‘I FELT LIKE IT WAS EID FOR ME’: 2 EX-INMATES RETURN TO AFGHANISTAN AFTER 20 YEARS IN GUANTANAMO BAY

Asia World

Mon 12 February 2024:

Two former Guantanamo Bay prison inmates returned to their home country, Afghanistan, from Oman on Monday, local media reported.

The two Afghan nationals, Mullah Abdul Zahir Saber and Abdul Kareem, who had been arrested in 2002, were released from the Guantanamo Bay detention center in 2017, and shifted to an unspecified locality in Oman, where they remained under house arrest, said Mufti Abdul Mateen, spokesman of Afghanistan’s interim Interior Ministry.

Saber, who was originally from the province of Logar, was arrested by American forces on May 10, 2002, Qani said. In October that year, after four months in Bagram prison just outside Kabul, Saber was transferred to Guantanamo.

“As a result of the efforts of the Islamic Emirate of Afghanistan, after many years in prison and imposed restrictions will be removed, he will return to his homeland,” said Taliban interior ministry spokesman Abdul Mateen Qani.

Karim, a resident of Tani district of Khost province, in the east, was arrested in Pakistan on Aug. 14, 2002. After a few months in prison there, he was handed over to American forces.

He was moved to Guantanamo in early 2003 and then to Oman in 2017.

“With the grace of God and efforts by the leaders of the Islamic Emirate, he has returned to the country,” Zahir’s son Mohammad Osman  said, referring to Afghanistan’s Taliban authorities.

US authorities faced accusations of torture and abuse against prisoners at the Guantanamo Bay facility, where many were held without charge or the legal power to challenge their detention.

Most of the military prison’s inmates have been released over the years, including senior Taliban leaders.

“I am very happy. When I woke up in the morning, I felt like it was Eid for me,” said Osman.

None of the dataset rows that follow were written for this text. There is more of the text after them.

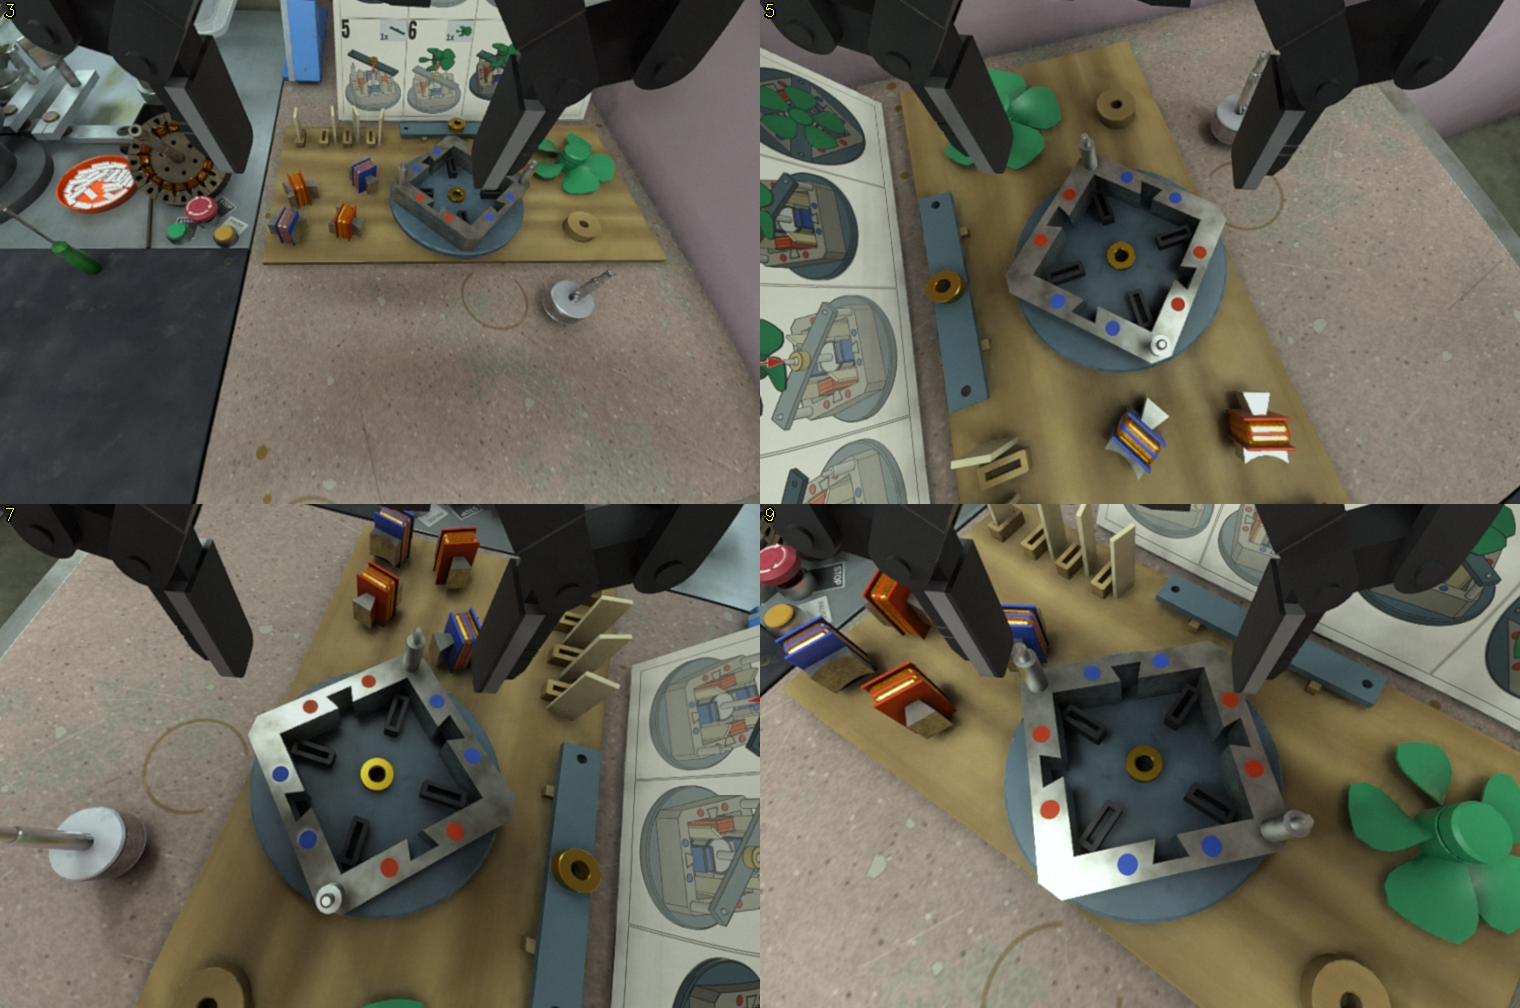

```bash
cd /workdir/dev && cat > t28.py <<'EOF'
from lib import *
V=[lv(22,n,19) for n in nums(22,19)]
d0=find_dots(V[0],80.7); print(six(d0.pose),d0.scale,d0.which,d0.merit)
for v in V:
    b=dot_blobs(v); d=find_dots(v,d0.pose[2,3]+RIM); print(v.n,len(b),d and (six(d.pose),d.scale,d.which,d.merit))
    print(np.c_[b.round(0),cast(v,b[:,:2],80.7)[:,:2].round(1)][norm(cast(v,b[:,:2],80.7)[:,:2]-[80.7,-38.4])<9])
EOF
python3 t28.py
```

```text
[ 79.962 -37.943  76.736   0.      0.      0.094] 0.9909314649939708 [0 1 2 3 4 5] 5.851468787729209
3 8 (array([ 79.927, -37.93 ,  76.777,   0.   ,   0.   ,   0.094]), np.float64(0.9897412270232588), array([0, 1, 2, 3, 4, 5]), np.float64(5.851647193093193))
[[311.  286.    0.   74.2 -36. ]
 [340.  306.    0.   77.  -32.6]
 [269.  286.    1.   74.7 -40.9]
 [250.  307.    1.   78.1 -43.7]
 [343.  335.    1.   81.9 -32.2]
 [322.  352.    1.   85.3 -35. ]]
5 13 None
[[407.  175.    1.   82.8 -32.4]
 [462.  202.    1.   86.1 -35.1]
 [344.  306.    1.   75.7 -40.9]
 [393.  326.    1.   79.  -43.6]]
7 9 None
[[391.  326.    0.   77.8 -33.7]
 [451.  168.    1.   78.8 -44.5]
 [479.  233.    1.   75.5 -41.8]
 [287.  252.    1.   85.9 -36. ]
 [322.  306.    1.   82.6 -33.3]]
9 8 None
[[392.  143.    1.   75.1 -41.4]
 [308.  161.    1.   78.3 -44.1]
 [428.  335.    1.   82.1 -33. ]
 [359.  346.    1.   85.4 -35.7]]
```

Two ex-prisoners released from the U.S.-run Guantanamo prison get off a plane in Kabul, Afghanistan, Feb. 12, 2024. The last two Afghan prisoners who had been in the U.S.-run Guantanamo prison for years were set free and returned to Afghanistan’s capital Kabul on Monday, the state-run Bakhtar news agency reported. (Photo by Saifurahman Safi/Xinhua)

A picture released by several local media outlets showed the two ex-inmates, donned in white shalwar-kameez (loose trouser and shirt) and sporting black turbans, coming out of an airplane at the Kabul airport.

US-led foreign forces invaded Afghanistan in October 2001 and quickly ousted the then Taliban regime, following 9/11 attacks on New York and Washington that killed nearly 3,000 people.

The United States opened the detention center at Guantanamo Bay, in Cuba, under President George W. Bush in January 2002 after the 9/11 terrorist attacks and the invasion of Afghanistan to capture al-Qaida leader Osama bin Laden. It was intended at the time to hold and interrogate those suspected of having links to al-Qaida or the Taliban, who had sheltered bin Laden.

However, scores of suspects from multiple countries were later sent there and the detention center became notorious after reports emerged of detainees being humiliated and tortured.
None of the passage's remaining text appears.